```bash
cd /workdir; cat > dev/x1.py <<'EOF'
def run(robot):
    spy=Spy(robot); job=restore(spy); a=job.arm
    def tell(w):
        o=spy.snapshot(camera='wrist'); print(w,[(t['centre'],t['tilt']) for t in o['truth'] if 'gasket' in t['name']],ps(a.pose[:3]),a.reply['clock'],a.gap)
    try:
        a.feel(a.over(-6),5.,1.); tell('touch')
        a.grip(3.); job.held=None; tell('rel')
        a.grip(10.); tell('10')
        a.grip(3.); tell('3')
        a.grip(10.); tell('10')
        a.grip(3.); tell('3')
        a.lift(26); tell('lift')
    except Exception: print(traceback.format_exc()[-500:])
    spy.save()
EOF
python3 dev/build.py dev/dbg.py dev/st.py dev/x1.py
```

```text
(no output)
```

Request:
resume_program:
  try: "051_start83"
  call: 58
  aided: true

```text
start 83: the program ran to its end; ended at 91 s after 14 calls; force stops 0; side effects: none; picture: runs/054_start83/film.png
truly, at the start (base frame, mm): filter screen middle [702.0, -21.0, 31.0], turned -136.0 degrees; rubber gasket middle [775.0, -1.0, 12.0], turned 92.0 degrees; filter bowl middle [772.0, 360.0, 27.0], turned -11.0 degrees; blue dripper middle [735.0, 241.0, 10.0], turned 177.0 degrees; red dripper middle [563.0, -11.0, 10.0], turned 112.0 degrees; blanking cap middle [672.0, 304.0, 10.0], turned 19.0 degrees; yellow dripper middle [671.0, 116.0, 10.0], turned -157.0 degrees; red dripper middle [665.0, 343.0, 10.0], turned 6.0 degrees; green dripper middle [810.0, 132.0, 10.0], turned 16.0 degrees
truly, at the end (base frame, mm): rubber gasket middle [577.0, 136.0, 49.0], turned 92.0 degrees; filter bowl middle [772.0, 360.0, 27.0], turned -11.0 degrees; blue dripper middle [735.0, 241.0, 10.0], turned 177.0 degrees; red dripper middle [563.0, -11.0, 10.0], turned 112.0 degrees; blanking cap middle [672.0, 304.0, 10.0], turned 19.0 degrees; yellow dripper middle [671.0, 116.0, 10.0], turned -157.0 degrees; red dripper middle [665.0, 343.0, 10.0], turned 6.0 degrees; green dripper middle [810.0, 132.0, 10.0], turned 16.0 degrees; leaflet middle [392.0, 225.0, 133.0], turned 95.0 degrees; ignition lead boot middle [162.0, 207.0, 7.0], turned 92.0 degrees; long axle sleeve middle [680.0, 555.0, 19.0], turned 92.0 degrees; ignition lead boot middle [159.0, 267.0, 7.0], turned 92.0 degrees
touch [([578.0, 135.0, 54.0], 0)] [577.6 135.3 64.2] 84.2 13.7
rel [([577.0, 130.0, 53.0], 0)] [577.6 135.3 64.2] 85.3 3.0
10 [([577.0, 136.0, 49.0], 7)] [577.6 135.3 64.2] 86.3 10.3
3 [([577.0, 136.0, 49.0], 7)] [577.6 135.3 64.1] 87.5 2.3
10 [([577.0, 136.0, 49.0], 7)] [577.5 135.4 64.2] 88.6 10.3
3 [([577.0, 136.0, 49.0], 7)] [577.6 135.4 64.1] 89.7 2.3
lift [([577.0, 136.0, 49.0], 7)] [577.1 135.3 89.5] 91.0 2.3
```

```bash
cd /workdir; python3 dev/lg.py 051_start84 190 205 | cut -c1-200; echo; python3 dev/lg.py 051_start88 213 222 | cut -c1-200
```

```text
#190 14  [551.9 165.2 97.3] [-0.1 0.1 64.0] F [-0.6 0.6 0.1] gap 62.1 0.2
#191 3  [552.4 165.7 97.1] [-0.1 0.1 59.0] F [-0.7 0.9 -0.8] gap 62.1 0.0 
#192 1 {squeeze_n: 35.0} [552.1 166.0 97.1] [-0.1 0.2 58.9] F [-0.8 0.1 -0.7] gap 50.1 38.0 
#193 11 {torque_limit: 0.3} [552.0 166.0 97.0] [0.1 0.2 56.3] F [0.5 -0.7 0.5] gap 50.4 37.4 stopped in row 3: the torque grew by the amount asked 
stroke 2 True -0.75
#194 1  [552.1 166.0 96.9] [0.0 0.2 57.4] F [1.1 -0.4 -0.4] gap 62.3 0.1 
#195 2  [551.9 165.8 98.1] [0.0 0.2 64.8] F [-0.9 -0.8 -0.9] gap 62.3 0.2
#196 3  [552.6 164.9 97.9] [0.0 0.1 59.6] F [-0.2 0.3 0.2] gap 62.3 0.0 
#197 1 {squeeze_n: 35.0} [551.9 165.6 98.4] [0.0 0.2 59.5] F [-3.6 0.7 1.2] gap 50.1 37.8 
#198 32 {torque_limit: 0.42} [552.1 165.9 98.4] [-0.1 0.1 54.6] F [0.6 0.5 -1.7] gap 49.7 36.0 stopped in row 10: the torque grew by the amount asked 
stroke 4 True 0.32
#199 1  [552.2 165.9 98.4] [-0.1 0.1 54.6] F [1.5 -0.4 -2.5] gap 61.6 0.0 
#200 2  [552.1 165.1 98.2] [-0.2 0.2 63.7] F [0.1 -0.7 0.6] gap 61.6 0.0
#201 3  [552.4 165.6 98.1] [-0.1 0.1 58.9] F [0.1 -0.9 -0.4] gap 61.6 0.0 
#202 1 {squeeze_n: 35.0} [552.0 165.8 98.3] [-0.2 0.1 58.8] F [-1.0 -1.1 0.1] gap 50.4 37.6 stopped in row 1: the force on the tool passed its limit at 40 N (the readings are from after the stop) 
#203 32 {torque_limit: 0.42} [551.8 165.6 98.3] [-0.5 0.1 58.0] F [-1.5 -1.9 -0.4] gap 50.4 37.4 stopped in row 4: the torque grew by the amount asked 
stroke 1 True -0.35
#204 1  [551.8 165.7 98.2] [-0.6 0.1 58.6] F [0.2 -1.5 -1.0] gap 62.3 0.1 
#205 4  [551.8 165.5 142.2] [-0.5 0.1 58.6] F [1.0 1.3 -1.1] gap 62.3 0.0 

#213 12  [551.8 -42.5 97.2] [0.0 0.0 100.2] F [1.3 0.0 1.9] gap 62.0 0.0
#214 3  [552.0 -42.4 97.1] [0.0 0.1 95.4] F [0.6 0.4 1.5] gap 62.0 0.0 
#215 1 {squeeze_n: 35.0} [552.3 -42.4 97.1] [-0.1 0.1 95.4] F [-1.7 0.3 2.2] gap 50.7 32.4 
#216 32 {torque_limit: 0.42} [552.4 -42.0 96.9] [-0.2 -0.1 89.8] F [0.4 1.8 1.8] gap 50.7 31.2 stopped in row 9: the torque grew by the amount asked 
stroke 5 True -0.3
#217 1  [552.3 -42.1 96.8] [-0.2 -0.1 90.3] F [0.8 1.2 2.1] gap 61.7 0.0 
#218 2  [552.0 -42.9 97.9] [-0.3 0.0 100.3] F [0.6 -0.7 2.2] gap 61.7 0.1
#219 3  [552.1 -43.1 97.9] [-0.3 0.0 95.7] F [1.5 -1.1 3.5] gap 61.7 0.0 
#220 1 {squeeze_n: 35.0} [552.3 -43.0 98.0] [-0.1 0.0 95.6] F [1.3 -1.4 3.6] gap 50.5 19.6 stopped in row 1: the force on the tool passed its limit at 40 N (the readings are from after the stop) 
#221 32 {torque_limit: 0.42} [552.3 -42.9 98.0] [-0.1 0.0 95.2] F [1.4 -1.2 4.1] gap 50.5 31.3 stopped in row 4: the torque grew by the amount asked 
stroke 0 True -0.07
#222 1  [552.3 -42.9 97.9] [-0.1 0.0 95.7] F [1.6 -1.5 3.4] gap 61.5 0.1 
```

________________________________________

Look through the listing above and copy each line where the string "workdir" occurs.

cd /workdir; cat > dev/x1.py <<'EOF'
cd /workdir; python3 dev/lg.py 051_start84 190 205 | cut -c1-200; echo; python3 dev/lg.py 051_start88 213 222 | cut -c1-200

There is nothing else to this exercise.